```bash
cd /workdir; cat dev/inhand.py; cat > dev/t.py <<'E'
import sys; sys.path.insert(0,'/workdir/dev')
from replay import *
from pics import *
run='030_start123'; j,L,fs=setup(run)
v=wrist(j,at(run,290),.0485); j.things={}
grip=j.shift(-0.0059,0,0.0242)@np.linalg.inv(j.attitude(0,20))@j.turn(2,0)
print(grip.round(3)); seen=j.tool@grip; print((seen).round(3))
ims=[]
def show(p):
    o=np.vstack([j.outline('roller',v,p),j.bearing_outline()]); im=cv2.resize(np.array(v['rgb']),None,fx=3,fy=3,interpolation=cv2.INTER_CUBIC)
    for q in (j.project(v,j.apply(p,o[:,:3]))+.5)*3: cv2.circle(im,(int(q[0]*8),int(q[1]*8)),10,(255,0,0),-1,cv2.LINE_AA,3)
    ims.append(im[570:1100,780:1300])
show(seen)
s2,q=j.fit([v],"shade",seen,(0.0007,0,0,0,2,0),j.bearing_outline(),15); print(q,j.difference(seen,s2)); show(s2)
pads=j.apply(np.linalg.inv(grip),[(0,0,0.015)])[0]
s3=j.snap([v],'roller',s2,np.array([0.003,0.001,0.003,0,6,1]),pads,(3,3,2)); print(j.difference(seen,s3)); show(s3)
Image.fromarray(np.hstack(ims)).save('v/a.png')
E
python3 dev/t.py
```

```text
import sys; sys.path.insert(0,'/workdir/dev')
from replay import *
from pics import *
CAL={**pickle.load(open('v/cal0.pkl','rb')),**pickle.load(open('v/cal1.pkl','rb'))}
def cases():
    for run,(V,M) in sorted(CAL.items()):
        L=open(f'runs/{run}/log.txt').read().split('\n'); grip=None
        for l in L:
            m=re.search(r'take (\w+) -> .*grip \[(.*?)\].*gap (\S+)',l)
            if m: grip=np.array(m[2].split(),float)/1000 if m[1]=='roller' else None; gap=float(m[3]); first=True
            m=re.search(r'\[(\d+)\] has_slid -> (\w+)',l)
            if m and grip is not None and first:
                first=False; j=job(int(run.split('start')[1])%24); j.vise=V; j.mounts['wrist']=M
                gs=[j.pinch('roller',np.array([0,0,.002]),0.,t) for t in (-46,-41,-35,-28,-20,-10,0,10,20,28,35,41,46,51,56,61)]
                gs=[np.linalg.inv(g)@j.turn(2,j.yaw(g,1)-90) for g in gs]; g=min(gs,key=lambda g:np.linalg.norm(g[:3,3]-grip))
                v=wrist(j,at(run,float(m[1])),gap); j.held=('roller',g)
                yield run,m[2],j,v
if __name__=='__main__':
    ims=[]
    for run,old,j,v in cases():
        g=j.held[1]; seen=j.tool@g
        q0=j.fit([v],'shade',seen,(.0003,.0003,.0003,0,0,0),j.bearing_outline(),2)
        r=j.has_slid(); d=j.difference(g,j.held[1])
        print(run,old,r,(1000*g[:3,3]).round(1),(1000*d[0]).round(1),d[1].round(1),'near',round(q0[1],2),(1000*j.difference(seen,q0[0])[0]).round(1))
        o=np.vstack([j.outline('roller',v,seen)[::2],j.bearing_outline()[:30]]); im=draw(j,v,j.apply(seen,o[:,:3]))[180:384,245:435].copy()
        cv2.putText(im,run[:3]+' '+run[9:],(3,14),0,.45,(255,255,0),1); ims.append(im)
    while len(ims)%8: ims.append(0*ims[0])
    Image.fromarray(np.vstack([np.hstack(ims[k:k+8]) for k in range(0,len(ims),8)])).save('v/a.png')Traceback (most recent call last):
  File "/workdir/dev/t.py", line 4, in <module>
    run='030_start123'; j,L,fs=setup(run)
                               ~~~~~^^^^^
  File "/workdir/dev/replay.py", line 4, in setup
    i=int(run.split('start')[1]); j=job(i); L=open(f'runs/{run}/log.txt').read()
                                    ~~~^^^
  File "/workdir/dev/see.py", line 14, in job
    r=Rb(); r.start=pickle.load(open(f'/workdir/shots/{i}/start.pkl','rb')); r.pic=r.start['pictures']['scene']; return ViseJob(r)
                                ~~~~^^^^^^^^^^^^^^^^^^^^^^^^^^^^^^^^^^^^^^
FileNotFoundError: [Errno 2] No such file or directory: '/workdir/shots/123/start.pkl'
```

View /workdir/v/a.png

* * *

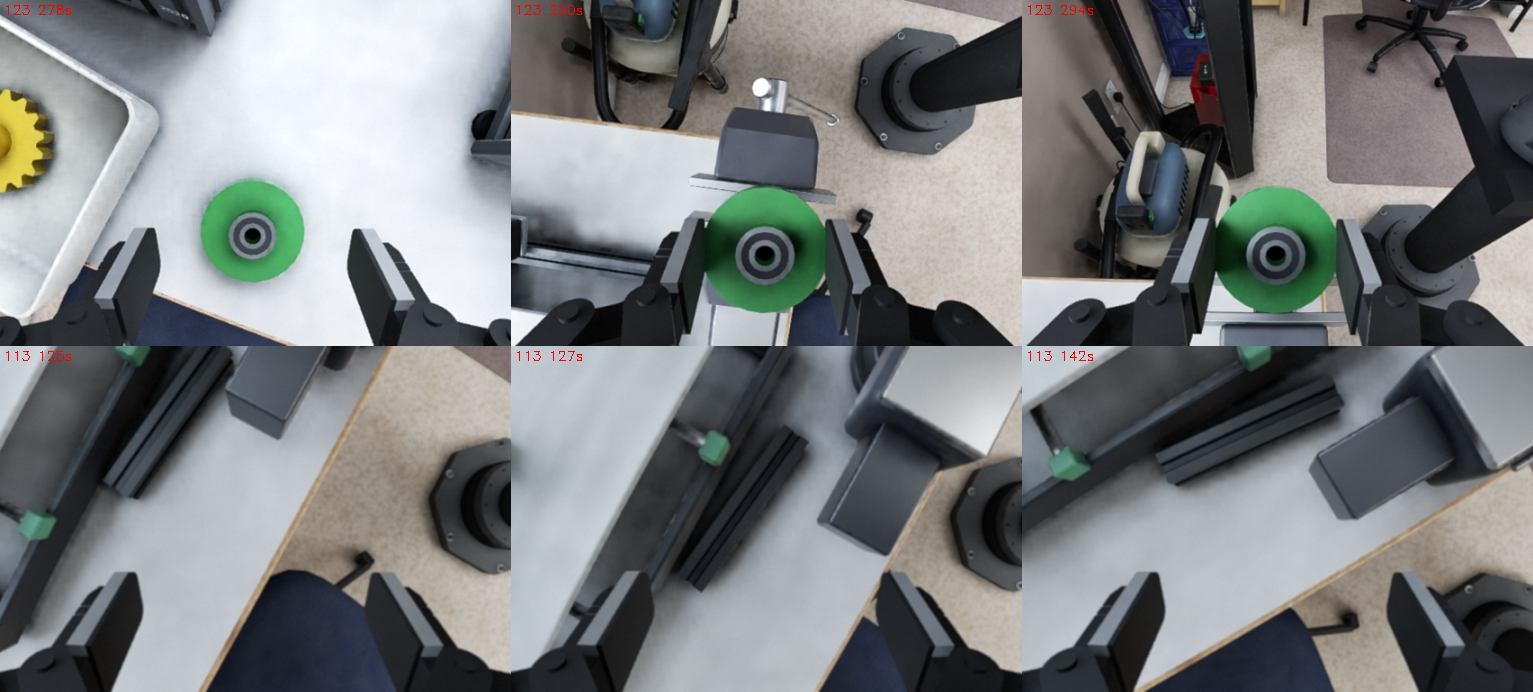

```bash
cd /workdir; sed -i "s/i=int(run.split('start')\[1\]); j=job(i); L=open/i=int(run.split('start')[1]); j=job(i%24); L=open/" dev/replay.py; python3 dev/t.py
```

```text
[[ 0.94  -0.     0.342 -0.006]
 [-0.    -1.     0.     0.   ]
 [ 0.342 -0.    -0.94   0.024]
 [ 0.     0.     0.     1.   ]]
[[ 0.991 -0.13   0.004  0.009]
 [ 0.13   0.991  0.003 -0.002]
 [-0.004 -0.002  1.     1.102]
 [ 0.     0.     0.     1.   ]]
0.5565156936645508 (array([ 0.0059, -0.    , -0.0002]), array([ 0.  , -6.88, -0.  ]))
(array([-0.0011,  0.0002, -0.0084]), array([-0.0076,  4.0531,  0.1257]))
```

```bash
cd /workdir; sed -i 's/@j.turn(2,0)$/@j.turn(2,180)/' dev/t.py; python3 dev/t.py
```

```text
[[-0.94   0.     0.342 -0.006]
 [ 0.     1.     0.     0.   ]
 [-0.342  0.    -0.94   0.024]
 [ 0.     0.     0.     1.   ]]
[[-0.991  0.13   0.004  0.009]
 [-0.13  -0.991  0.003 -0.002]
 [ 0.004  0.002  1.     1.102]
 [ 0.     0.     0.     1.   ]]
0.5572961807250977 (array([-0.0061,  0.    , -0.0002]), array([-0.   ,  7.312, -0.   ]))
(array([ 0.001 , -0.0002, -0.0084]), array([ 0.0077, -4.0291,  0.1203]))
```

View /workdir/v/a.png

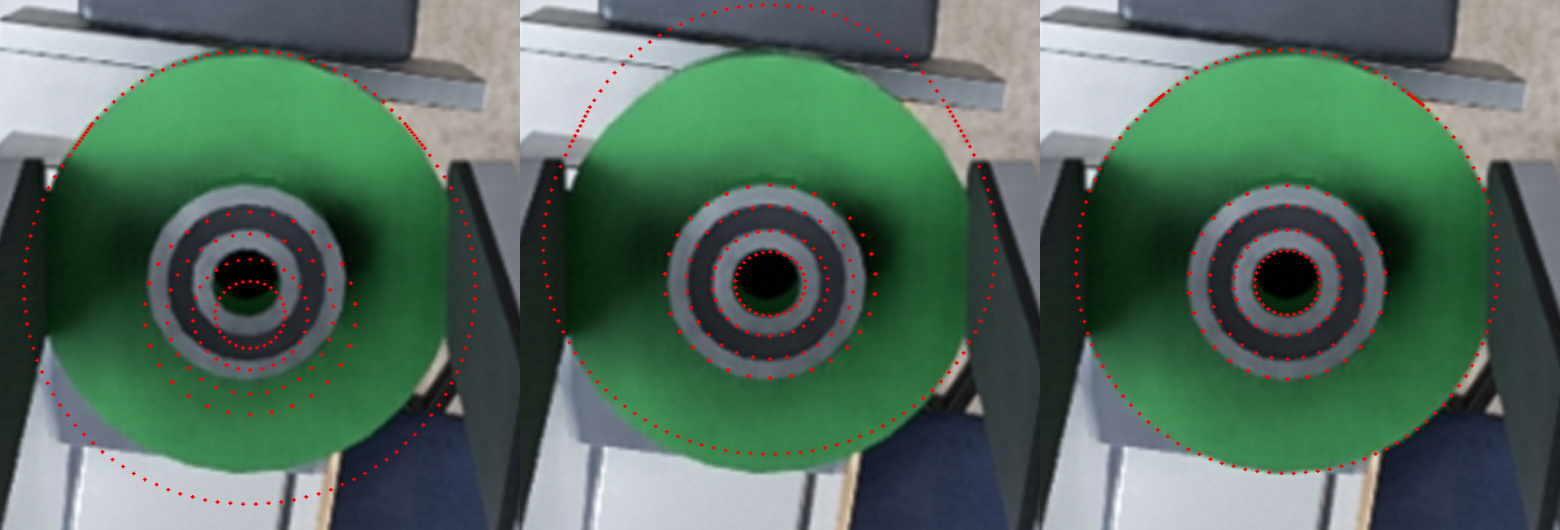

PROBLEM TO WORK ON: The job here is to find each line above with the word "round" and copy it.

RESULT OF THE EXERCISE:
print(grip.round(3)); seen=j.tool@grip; print((seen).round(3))
        print(run,old,r,(1000*g[:3,3]).round(1),(1000*d[0]).round(1),d[1].round(1),'near',round(q0[1],2),(1000*j.difference(seen,q0[0])[0]).round(1))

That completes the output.